It has been over two weeks now since we returned from what will probably be our last trip for a very long time. While we have been sheltering in place, my feelings have alternated between gratitude for my safe, comfortable life at home with time to work on projects and freedom from many responsibilities, and deep sadness over the suffering the COVID-19 is causing everywhere. To escape, I returned to the glorious underwater world of the Galapagos, editing the beautiful footage shot by our guide, Paola Sangolqui and putting it to muic. I invite you to escape with Paola and the turtles, rays, sharks and many other wonderful creatures of the sea in the pristine water of the Galapagos Islands.
How I love snorkeling! The snorkeling, sometimes twice a day, has been quite marvelous along rocky ledges and over sandy bottoms. Sturdy ladders on the dinghies have made it fairly easy to climb out of the water.
The water is warm, and sometimes crystal clear. Today was the best, and a dive I had rather feared. We would be swimming with sharks! The destination was Kicker Rock off San Cristobal, a monolith jutting straight out of the water, perhaps 200 feet high. We swam through a crack in the rock, along straight walls. thick with corals and barnacles and other growths, colorful in the sunshine. Parrot fish and others nibbled along the wall. In the center of the channel the water was deep blue, with no visible bottom. There we saw a green Pacific turtle, swimming in a relaxed manner, just like us, and then suddenly far below, we saw the distinctively shaped hammerhead sharks. They paid us no attention, which helped me stay calm.
We saw white-tipped reef sharks and turtles on the darker shady side of the rock, and several other quite large sharks as well.

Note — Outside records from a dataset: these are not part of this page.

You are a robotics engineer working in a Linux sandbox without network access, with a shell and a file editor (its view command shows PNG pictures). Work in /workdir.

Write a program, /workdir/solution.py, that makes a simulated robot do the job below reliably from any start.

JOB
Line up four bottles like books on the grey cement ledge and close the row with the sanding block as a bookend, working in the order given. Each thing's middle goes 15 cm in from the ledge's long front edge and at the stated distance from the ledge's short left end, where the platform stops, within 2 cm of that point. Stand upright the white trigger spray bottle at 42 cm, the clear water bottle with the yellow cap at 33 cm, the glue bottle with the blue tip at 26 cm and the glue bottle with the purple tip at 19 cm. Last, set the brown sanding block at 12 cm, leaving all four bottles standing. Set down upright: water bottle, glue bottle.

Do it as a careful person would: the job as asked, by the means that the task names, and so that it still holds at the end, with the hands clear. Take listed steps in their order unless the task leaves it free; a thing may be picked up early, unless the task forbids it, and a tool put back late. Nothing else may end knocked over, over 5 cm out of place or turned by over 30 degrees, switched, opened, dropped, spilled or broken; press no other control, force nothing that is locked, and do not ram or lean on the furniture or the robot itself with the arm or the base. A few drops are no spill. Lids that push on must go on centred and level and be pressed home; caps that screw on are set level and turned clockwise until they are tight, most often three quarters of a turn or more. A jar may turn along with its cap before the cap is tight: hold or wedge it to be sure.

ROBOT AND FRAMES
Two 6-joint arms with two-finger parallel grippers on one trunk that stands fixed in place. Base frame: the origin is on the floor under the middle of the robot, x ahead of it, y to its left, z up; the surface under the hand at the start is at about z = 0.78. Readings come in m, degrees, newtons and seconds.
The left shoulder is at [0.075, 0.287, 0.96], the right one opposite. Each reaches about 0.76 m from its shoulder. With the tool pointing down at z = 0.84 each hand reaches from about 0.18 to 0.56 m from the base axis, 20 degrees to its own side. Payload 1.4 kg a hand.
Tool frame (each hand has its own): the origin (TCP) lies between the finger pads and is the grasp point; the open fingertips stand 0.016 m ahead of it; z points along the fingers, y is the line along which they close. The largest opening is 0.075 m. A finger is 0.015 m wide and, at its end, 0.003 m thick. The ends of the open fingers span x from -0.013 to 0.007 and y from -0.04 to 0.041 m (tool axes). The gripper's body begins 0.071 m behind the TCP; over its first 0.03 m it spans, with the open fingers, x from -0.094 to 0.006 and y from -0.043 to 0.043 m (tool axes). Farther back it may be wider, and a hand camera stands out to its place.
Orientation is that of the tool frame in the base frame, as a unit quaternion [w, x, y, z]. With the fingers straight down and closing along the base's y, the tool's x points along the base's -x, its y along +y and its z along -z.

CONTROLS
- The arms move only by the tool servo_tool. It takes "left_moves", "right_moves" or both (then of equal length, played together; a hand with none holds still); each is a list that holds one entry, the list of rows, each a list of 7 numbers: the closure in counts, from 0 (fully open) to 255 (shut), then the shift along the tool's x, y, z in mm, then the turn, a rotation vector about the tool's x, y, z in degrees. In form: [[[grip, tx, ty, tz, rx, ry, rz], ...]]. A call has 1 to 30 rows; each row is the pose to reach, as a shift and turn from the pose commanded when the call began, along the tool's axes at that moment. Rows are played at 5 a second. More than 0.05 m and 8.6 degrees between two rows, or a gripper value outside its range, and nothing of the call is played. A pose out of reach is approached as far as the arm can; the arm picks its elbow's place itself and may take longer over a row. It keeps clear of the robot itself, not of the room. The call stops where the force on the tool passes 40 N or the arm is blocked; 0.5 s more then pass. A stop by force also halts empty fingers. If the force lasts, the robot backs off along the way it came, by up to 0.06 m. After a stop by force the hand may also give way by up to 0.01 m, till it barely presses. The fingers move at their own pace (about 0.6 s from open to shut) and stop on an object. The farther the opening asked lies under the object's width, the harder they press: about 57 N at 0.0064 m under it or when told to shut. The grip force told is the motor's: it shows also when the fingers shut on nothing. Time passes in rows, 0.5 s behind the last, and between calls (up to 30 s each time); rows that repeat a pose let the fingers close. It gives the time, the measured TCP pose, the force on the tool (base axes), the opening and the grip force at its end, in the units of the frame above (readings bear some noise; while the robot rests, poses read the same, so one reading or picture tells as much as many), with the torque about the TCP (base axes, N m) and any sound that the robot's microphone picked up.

There were also puffer fish and beautiful eagle spotted rays, at one point two swimming in a dance together.
Once Kent and I looked down into the deep and to see perhaps three Galapagos and three Hammerheads circling below us.
Later, just before we got into the dinghy, dozens of sharks circled below us.
I don’t know why I didn’t think about an underwater camera! Paola used a go-pro in a plastic case on a wand, and got some wonderful videos.
Thursday: today we snorkeled in deep water around some rocks off Floreana. The water felt cold. I swam above a shark or two, and then a huge form approached on my left—it was a sea lion! . In shallower and warmer water I was delighted to see many brilliant blue starfish on the bottom as well as some unusual large mounded gray-colored shapes with many sides— perhaps also starfish? (I think chocolate chip sea stars with five sides).
This is where I also saw a long thin fish, like a trumpet fish, but almost transparent—ill look it up.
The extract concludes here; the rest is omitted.